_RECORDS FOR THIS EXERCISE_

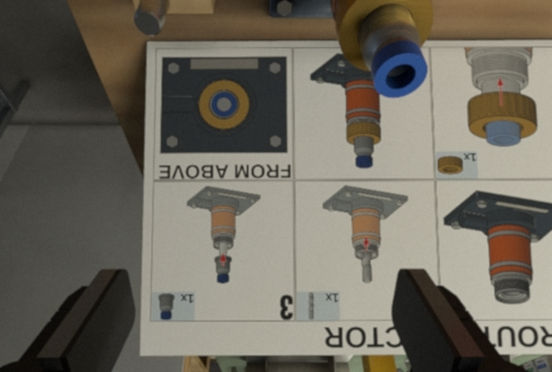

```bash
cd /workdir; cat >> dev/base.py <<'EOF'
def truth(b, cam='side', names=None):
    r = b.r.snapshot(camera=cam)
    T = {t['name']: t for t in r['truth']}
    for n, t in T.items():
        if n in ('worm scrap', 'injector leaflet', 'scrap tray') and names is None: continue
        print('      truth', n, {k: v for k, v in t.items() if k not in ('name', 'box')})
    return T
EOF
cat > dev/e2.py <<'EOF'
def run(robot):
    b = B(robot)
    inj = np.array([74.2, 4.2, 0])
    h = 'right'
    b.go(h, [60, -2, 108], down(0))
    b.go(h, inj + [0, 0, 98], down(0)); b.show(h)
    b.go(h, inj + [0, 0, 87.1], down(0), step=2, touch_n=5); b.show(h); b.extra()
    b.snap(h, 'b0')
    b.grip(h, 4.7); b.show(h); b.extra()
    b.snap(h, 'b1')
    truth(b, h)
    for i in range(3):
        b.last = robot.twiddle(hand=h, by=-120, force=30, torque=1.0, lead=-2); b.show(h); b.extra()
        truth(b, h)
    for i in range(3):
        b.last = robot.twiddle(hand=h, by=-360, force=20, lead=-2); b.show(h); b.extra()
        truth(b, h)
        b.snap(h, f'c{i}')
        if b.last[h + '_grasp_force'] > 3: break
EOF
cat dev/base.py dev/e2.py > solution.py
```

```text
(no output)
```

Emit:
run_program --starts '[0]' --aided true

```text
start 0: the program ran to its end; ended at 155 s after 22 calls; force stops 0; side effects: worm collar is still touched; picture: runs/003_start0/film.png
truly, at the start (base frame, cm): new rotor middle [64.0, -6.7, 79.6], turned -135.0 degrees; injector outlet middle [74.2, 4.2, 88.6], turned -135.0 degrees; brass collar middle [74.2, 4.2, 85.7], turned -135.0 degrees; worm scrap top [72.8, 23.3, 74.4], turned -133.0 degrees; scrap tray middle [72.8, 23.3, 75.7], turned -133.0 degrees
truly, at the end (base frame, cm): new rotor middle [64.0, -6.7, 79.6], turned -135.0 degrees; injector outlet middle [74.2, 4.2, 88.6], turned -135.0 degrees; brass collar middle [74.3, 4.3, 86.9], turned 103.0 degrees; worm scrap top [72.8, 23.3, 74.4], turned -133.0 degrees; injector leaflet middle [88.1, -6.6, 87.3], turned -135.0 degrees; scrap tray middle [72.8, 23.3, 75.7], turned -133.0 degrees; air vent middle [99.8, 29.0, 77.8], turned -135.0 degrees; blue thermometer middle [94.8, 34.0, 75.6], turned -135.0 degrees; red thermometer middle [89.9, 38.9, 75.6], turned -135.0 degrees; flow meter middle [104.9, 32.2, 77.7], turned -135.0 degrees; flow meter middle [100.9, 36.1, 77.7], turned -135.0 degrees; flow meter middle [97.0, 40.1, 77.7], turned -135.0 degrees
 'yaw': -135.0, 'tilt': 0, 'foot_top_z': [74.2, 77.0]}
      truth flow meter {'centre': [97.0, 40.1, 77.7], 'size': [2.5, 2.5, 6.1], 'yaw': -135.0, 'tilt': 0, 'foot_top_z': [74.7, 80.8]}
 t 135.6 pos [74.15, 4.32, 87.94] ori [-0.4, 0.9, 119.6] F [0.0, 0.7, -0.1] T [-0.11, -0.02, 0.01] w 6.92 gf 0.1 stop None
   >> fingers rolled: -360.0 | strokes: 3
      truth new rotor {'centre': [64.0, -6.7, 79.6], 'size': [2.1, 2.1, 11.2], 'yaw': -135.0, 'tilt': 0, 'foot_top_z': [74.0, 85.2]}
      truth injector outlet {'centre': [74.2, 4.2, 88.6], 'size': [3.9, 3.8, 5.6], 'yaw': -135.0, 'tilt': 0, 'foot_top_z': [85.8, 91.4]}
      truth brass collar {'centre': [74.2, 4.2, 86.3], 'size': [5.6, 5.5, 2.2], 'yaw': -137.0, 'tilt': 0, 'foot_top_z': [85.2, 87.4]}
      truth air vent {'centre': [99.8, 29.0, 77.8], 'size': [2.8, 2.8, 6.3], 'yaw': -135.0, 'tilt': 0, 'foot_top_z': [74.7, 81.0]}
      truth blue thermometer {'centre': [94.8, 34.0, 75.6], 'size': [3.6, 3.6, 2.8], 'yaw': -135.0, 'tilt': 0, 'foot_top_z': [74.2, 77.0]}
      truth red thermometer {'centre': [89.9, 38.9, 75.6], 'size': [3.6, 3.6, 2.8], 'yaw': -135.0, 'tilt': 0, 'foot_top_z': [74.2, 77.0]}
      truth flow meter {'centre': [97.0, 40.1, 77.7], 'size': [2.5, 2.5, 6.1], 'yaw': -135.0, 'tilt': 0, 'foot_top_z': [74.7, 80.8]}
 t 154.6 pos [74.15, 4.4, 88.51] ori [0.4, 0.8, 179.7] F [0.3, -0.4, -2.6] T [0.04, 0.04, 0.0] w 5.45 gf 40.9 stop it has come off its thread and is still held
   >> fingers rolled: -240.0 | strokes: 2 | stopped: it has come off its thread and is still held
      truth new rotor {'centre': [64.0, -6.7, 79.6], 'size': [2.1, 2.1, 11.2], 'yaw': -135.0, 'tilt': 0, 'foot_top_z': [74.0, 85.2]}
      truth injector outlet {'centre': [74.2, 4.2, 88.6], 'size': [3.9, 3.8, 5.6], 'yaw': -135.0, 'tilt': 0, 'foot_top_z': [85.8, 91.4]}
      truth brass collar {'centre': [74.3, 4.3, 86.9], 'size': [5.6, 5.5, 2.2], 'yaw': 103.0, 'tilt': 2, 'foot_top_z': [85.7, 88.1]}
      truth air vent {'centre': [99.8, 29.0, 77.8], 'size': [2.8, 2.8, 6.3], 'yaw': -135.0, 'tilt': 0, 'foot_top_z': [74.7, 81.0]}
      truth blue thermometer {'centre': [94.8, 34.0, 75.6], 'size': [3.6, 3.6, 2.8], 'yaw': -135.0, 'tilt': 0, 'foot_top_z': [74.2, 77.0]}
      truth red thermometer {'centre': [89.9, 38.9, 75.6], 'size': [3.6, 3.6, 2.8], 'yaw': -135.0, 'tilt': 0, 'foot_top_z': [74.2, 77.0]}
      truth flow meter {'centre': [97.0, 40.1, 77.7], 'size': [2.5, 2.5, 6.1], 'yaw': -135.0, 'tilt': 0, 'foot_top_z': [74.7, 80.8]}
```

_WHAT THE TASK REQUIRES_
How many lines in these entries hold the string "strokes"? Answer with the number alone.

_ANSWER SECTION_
2